映画化もされた小説ではあるので、面白いと感じている読者が多数なのだろうが、私としては消化不良かな。
現役警察官が妻を殺害後、自首するまでの空白の2日間の謎を解明していくのが、この小説の主題でありそして最後にこの謎が解ける感動のラストになるのであろう。私はそこまで感動はなかったのだが。しかしもう一つのテーマは白血病とアルツハイマーといった社会的な問題を扱っている。作者の意図としてはドナーとか介護といった問題を読者に投げかけているのかもしれないが、その部分に関しては説明不足や調査不足といった感じがする。

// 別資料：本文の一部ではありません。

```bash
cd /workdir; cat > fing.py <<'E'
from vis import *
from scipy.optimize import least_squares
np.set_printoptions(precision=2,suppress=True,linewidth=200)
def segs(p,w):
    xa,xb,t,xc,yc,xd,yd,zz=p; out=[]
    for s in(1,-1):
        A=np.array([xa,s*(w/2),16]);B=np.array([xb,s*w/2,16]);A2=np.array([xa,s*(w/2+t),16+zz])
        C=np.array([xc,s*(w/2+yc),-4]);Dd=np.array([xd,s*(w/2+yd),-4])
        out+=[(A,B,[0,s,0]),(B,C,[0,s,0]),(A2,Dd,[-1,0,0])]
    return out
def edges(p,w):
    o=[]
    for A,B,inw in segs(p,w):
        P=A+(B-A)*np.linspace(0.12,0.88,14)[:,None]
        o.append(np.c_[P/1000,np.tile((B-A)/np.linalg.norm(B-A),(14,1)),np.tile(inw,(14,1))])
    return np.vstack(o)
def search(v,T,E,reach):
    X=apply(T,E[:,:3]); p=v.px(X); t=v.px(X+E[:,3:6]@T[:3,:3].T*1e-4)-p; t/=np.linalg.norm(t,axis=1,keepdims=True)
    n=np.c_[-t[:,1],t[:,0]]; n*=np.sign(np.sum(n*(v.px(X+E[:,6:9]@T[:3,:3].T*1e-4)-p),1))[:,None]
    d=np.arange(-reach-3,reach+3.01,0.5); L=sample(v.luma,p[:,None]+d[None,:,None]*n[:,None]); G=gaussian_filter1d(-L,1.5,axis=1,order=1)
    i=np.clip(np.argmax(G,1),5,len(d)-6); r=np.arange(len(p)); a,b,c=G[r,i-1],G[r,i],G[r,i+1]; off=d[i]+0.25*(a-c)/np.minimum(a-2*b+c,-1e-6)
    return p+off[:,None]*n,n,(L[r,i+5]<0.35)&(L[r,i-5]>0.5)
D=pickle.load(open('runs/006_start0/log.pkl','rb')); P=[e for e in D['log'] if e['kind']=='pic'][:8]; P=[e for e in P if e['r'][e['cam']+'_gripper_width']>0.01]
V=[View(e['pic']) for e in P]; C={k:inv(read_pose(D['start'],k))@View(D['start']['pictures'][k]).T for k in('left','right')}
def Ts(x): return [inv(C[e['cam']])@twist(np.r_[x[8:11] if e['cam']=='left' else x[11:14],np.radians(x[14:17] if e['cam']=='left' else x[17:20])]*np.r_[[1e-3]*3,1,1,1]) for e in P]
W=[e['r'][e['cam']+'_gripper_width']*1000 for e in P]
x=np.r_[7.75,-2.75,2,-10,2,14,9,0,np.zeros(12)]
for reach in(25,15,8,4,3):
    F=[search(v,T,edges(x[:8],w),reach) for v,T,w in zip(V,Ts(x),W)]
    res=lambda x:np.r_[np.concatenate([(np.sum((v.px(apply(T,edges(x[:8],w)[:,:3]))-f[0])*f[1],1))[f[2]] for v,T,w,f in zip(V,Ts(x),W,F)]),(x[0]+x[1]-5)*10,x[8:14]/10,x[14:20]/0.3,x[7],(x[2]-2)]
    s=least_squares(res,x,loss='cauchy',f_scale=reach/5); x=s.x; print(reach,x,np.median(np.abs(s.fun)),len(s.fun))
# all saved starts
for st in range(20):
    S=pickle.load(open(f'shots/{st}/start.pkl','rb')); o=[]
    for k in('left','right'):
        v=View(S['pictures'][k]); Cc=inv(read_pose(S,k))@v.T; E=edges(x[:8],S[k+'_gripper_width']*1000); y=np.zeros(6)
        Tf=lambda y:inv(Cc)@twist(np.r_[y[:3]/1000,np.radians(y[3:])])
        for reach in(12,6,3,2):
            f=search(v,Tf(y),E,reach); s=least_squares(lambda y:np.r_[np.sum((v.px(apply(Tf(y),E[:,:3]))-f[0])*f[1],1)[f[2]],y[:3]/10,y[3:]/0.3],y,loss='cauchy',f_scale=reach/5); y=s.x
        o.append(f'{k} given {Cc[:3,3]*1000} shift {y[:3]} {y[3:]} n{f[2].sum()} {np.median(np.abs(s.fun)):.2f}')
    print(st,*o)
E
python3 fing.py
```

以前に読んだ『クライマーズ・ハイ』が面白かっただけに少し期待はずれ。『クライマーズ・ハイ』の場合は、元新聞記者の作者だけあってリアル感があってよかったのだが。この小説にしても警察、検察、新聞記者の描写は細かいのだが、、、、、おしい、、、。やはり娯楽本として深くは考えずに読むべきなのか。
また、読み出して直ぐに気になったのが、W県A市K駅、B裁判所などの地理名なので読んでいていまいち。 つまり、私としてはこの本の引き込まれ度が半減(半落ち?)かな。